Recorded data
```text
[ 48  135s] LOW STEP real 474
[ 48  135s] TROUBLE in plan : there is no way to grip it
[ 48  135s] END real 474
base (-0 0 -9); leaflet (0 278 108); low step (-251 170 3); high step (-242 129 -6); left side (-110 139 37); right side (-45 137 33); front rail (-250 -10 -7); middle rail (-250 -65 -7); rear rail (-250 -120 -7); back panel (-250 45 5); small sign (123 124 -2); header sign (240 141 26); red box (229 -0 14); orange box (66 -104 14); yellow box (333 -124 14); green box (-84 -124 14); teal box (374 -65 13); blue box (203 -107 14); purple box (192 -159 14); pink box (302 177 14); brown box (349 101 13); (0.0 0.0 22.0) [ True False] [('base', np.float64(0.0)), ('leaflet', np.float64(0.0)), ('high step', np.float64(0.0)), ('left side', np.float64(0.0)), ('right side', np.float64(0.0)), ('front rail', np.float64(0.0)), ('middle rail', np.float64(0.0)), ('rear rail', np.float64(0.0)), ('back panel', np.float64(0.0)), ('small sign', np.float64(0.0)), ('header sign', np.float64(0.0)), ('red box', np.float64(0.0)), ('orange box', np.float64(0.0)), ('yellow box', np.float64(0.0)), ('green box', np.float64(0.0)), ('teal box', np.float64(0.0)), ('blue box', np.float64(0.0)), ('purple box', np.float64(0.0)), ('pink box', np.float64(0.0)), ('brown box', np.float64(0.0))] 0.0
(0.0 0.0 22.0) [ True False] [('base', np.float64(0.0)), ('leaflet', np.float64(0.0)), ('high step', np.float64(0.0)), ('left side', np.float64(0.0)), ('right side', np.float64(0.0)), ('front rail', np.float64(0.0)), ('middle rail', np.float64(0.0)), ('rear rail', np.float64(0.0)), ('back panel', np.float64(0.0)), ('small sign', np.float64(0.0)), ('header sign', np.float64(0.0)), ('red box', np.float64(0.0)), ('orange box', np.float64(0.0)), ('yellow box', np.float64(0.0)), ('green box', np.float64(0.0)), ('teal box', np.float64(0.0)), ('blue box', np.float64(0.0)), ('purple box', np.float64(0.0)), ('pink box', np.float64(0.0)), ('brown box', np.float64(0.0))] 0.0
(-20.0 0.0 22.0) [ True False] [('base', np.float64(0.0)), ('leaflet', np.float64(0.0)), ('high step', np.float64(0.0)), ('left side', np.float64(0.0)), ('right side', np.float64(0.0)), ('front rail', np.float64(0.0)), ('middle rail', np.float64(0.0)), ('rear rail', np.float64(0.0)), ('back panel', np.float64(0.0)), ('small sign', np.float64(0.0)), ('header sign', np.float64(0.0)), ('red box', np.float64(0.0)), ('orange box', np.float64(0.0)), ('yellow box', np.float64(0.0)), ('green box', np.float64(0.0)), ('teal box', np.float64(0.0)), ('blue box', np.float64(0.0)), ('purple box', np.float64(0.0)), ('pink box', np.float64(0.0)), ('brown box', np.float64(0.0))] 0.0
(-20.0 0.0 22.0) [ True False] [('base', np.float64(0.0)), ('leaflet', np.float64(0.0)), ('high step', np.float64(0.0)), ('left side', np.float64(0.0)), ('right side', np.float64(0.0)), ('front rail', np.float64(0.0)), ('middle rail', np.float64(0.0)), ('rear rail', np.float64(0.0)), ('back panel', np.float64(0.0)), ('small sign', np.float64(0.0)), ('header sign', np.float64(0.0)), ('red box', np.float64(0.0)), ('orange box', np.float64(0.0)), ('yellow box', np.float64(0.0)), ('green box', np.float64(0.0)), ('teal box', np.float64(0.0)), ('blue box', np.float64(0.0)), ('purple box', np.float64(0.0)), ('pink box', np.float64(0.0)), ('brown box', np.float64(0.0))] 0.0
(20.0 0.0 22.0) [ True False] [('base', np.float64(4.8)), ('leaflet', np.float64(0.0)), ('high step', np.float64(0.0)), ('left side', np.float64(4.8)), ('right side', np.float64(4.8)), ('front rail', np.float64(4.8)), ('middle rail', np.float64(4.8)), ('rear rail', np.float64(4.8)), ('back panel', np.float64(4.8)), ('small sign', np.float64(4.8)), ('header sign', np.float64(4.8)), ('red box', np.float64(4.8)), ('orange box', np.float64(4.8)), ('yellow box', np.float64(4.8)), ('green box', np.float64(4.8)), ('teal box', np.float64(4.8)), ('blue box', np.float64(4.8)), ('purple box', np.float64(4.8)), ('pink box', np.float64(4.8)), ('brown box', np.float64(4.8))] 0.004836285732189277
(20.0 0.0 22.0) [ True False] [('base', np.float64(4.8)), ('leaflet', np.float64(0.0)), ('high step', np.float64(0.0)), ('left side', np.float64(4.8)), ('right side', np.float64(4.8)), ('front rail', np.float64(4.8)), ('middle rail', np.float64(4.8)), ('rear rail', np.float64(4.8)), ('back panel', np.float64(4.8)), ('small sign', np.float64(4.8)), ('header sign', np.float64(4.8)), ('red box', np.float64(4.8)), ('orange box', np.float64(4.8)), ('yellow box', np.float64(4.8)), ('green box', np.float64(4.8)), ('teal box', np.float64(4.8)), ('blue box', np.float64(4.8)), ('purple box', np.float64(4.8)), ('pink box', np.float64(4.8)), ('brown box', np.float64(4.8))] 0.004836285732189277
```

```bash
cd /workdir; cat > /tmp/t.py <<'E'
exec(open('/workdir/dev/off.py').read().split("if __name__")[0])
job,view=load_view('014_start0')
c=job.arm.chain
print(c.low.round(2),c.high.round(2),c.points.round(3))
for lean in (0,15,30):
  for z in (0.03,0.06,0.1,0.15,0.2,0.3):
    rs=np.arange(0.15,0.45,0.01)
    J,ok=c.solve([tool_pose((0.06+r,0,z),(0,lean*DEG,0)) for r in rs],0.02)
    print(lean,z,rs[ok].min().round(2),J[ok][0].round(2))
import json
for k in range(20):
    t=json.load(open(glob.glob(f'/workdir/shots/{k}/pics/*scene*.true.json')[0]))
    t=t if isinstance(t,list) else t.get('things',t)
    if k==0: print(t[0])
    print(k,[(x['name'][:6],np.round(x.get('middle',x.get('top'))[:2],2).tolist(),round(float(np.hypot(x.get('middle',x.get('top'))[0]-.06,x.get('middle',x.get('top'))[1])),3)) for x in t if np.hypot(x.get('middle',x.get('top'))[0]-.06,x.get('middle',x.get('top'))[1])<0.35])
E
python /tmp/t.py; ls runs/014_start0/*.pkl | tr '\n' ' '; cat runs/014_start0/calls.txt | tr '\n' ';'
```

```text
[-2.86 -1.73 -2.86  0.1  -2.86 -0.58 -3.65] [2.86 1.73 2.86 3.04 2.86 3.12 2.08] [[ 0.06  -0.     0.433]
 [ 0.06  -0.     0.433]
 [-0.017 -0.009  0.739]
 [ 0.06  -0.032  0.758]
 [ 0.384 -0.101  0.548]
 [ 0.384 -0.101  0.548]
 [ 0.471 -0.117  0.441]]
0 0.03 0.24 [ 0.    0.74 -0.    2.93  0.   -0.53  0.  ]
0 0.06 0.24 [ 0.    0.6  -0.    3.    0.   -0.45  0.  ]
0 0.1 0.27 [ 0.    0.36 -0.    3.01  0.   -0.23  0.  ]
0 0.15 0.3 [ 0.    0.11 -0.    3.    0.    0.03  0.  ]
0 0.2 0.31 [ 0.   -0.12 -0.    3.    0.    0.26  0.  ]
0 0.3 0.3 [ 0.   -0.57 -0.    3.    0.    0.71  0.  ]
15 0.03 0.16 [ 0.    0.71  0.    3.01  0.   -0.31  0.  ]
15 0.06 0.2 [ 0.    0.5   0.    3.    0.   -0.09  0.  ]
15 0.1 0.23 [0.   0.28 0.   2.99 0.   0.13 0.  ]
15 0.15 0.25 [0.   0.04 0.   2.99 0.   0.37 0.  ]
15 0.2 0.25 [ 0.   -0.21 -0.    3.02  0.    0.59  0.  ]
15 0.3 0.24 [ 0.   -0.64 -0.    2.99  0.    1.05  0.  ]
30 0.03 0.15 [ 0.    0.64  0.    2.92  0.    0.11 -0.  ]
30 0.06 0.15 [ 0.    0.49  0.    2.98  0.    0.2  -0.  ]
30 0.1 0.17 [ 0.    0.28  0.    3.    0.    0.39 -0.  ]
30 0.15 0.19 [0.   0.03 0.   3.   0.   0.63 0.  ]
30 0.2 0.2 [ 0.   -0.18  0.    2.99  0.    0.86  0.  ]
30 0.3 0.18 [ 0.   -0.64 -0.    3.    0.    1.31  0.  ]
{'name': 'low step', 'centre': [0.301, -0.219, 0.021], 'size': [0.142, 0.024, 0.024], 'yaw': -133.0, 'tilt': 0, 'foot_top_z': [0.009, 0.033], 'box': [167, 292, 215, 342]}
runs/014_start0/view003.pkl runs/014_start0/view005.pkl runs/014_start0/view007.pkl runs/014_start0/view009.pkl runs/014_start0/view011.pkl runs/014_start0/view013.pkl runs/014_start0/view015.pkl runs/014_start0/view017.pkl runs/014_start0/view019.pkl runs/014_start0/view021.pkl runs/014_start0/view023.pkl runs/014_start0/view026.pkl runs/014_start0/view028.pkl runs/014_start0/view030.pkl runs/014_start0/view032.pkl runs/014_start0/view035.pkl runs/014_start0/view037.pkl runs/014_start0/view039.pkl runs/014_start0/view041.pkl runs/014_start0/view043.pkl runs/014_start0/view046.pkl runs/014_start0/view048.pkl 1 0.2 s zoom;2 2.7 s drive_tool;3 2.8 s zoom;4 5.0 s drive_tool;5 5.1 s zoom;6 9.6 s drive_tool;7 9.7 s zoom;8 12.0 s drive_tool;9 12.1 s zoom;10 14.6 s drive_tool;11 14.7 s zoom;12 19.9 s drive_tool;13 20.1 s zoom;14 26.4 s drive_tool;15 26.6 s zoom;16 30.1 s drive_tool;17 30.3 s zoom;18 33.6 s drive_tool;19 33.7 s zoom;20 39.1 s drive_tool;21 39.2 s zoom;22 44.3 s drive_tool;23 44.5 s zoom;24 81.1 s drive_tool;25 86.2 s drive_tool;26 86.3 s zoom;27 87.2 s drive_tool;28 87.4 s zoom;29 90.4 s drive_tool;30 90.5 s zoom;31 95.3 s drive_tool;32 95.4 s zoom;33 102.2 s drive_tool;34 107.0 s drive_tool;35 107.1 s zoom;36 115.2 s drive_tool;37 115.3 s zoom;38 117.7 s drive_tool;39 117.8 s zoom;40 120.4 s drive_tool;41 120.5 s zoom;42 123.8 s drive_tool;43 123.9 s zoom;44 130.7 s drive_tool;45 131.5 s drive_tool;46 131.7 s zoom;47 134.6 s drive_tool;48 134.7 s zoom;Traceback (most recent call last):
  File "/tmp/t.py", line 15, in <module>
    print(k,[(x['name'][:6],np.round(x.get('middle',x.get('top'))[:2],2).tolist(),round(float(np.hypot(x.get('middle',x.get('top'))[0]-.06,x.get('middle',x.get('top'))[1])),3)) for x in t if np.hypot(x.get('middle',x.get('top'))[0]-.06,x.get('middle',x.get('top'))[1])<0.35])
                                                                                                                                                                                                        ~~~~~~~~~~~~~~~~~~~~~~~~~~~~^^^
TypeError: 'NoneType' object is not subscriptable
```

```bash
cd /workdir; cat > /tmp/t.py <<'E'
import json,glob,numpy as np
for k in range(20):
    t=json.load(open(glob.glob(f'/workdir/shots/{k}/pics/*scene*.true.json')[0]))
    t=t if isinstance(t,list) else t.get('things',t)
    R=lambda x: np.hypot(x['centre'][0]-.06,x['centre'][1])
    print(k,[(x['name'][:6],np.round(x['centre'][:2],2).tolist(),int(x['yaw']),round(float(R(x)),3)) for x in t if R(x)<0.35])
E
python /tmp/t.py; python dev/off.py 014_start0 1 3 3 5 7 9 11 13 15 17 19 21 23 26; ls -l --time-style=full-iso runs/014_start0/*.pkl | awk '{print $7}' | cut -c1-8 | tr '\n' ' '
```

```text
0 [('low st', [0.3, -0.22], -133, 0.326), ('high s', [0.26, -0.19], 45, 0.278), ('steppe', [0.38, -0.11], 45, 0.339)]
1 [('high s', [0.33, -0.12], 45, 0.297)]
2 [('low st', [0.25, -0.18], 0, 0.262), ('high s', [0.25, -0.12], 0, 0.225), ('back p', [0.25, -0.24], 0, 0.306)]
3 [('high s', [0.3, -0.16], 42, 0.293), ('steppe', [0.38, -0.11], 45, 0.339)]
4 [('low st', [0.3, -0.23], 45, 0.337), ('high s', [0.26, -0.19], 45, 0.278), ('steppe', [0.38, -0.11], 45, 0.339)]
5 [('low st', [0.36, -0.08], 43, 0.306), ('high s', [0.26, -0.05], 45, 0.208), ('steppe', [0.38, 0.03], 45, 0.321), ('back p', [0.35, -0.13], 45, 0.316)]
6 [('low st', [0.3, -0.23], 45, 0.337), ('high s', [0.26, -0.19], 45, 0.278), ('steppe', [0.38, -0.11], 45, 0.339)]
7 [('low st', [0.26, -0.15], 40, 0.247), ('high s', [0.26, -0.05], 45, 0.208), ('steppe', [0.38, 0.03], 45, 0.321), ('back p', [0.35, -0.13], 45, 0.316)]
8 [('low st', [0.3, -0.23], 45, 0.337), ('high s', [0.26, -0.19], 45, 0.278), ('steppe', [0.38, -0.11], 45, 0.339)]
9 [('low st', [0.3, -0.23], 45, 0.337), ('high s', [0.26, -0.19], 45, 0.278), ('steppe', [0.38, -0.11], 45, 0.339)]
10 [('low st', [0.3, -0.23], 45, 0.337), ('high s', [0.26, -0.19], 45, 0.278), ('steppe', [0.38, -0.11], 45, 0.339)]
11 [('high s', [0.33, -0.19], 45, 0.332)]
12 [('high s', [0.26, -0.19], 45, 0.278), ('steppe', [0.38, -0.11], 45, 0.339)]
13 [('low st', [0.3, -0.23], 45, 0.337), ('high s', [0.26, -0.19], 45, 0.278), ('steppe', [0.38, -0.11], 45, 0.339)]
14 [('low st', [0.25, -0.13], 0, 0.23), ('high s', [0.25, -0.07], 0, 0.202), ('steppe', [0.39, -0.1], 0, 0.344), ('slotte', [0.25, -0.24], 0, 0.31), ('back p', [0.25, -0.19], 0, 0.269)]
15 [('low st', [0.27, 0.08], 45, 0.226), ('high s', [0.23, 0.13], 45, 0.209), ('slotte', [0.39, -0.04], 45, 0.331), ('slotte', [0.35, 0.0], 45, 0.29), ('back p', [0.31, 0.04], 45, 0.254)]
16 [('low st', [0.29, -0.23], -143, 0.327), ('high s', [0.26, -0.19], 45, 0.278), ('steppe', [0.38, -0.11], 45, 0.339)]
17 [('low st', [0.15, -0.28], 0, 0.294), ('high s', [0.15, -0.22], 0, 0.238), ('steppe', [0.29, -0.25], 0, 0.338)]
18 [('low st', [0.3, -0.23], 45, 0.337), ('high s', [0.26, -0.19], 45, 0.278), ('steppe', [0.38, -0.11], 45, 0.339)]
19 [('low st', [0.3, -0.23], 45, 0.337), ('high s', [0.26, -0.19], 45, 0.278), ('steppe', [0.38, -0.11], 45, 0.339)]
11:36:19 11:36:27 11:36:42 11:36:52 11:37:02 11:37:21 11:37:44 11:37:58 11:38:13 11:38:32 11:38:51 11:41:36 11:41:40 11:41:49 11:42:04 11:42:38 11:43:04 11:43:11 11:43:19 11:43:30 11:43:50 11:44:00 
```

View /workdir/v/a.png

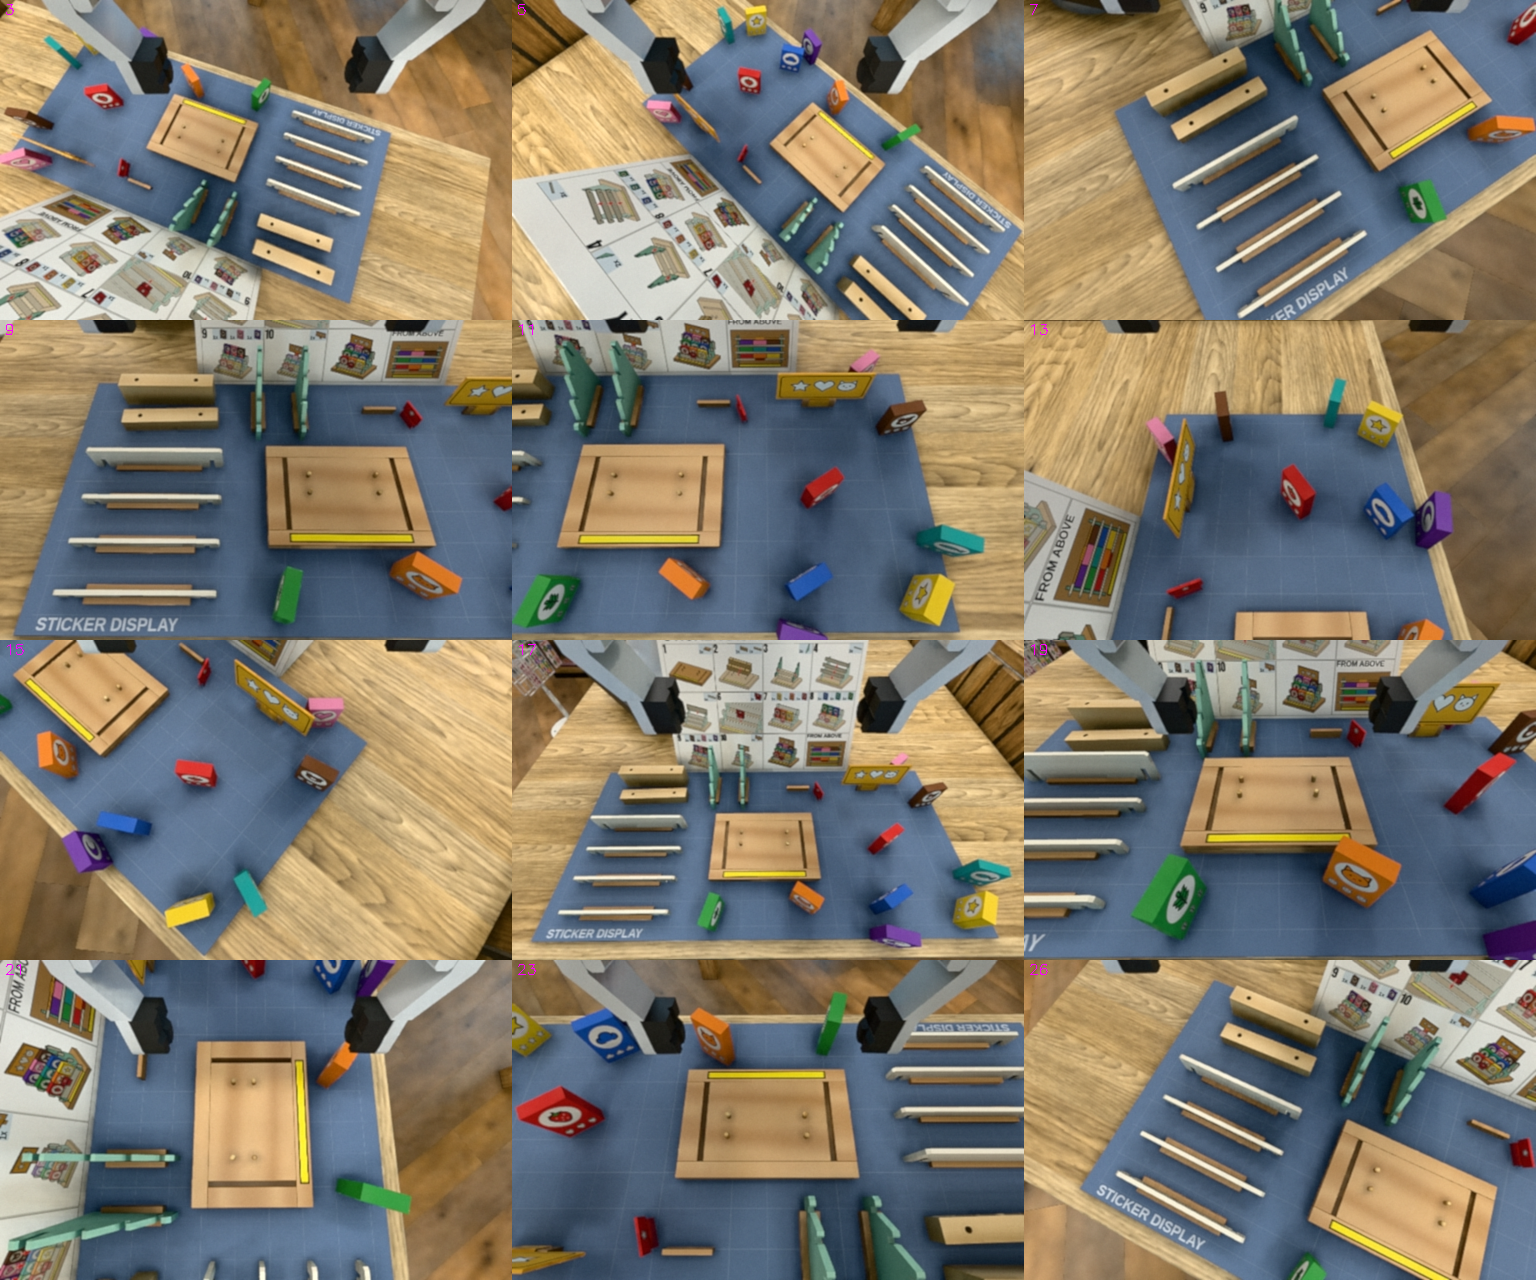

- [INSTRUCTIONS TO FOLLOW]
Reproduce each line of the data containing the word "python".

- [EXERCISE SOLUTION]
python /tmp/t.py; ls runs/014_start0/*.pkl | tr '\n' ' '; cat runs/014_start0/calls.txt | tr '\n' ';'
python /tmp/t.py; python dev/off.py 014_start0 1 3 3 5 7 9 11 13 15 17 19 21 23 26; ls -l --time-style=full-iso runs/014_start0/*.pkl | awk '{print $7}' | cut -c1-8 | tr '\n' ' '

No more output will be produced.